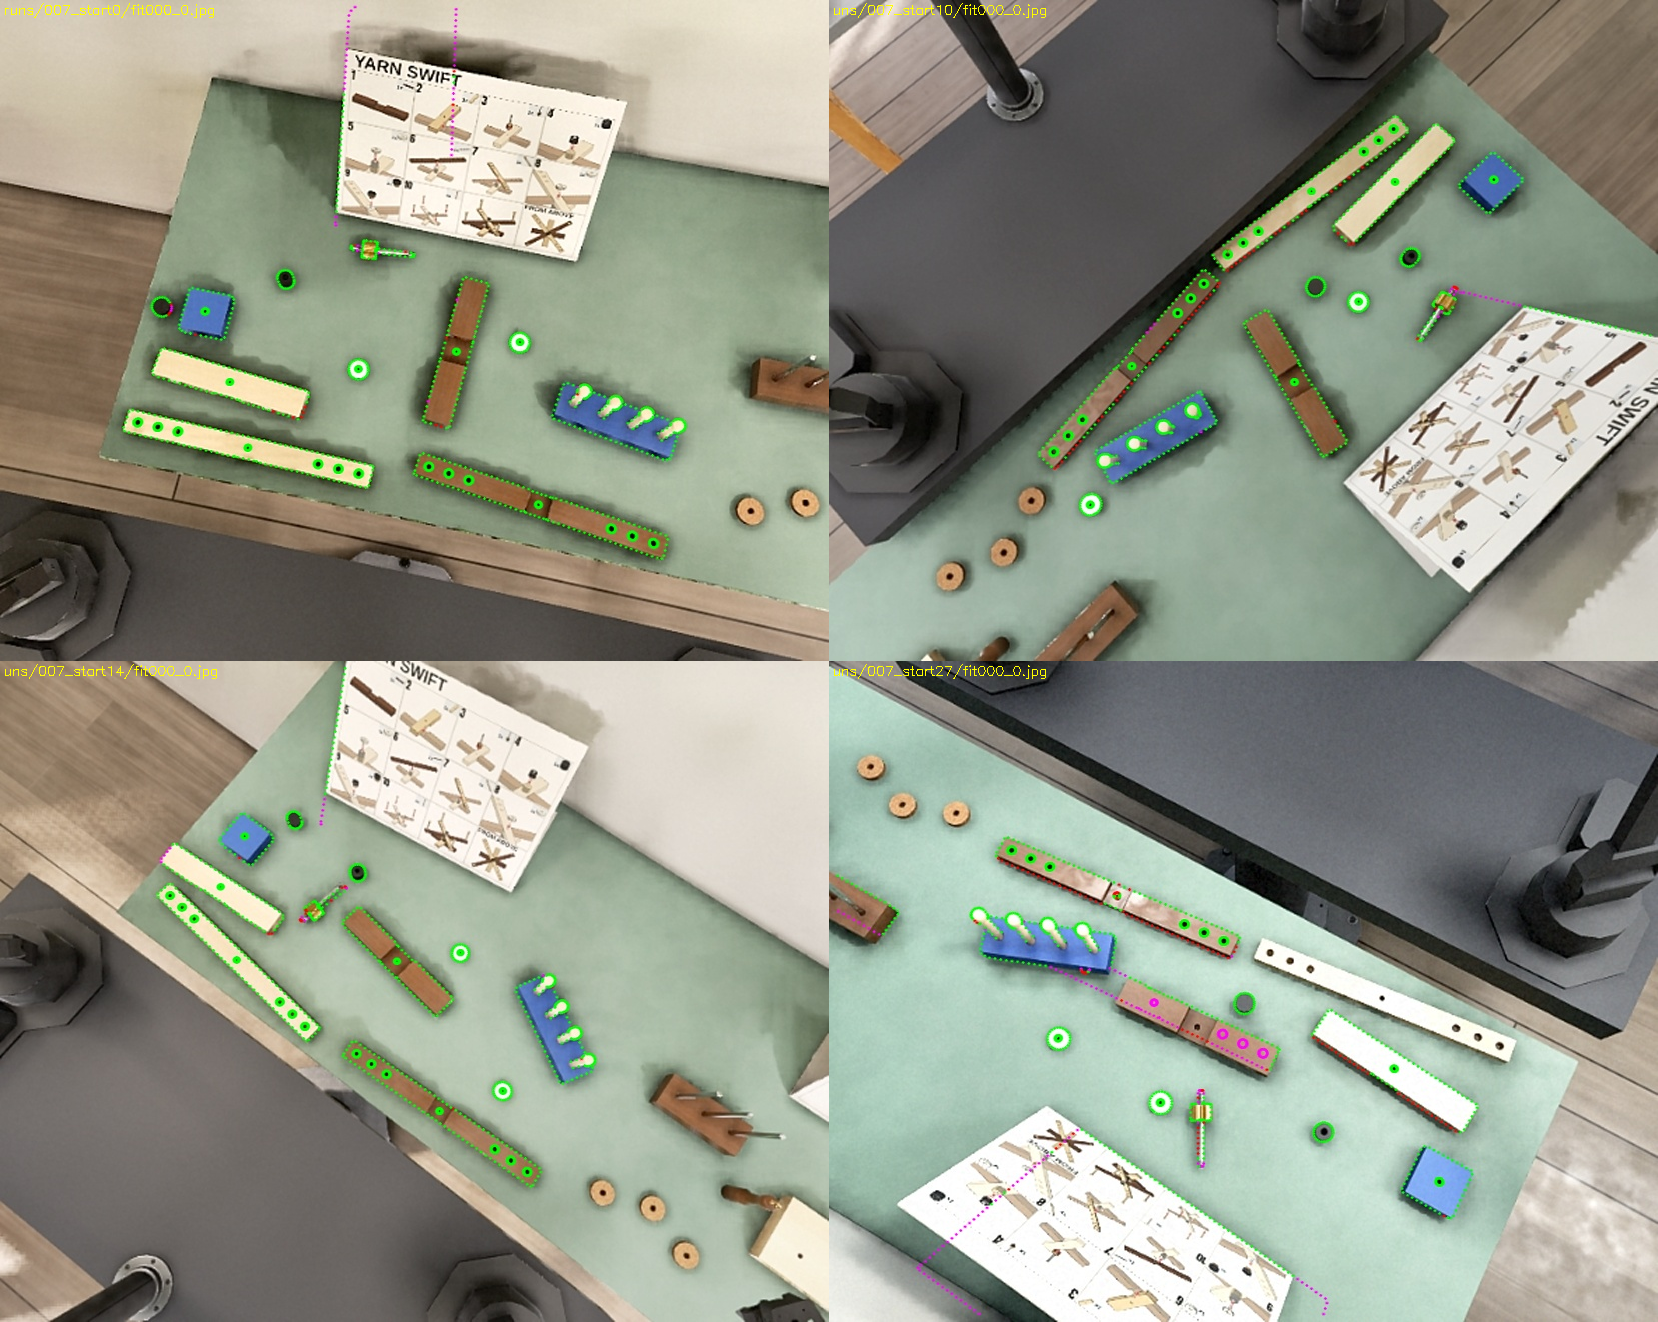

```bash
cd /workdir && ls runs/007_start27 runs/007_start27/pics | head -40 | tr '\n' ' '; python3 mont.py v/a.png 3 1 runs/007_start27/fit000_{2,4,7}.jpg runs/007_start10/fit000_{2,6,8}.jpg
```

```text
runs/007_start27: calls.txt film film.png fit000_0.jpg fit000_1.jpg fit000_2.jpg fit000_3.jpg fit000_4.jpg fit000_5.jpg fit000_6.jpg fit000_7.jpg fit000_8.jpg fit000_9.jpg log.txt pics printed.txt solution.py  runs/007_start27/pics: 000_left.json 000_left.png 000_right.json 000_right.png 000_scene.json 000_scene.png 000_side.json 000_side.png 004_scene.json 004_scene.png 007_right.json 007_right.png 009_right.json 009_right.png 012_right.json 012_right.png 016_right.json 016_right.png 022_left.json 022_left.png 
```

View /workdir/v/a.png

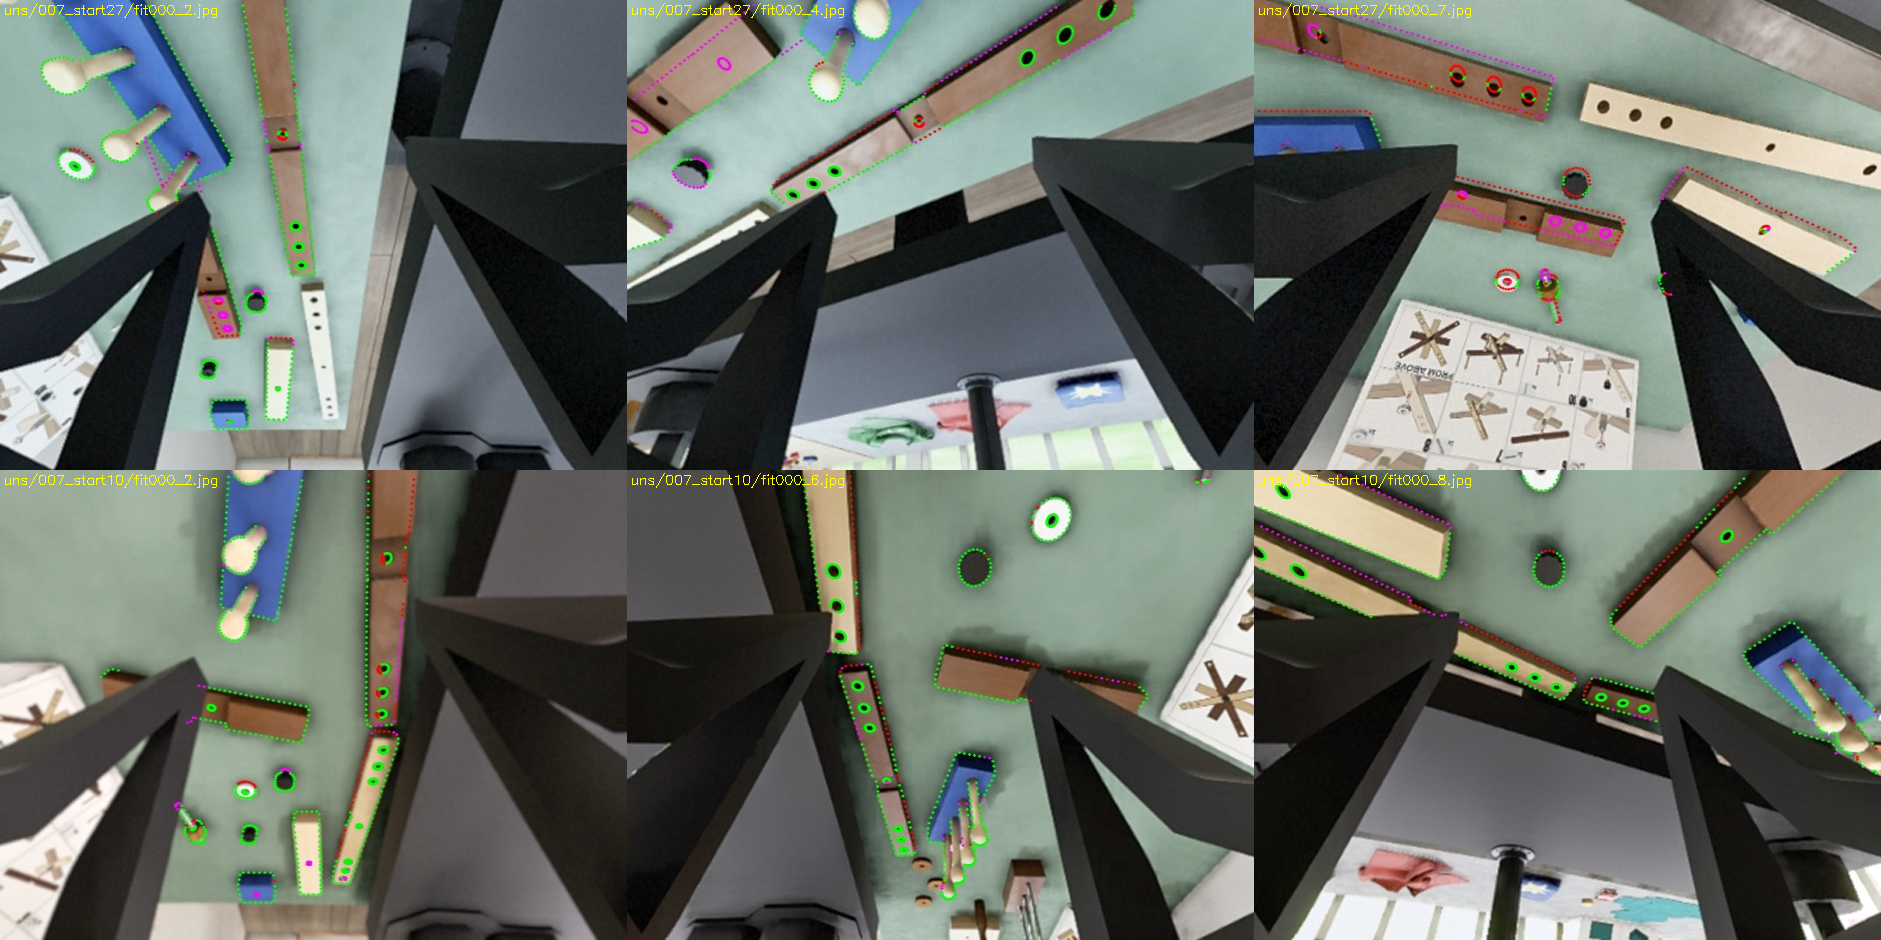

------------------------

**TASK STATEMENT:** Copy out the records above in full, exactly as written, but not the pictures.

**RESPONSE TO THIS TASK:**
```bash
cd /workdir && ls runs/007_start27 runs/007_start27/pics | head -40 | tr '\n' ' '; python3 mont.py v/a.png 3 1 runs/007_start27/fit000_{2,4,7}.jpg runs/007_start10/fit000_{2,6,8}.jpg
```

```text
runs/007_start27: calls.txt film film.png fit000_0.jpg fit000_1.jpg fit000_2.jpg fit000_3.jpg fit000_4.jpg fit000_5.jpg fit000_6.jpg fit000_7.jpg fit000_8.jpg fit000_9.jpg log.txt pics printed.txt solution.py  runs/007_start27/pics: 000_left.json 000_left.png 000_right.json 000_right.png 000_scene.json 000_scene.png 000_side.json 000_side.png 004_scene.json 004_scene.png 007_right.json 007_right.png 009_right.json 009_right.png 012_right.json 012_right.png 016_right.json 016_right.png 022_left.json 022_left.png 
```

View /workdir/v/a.png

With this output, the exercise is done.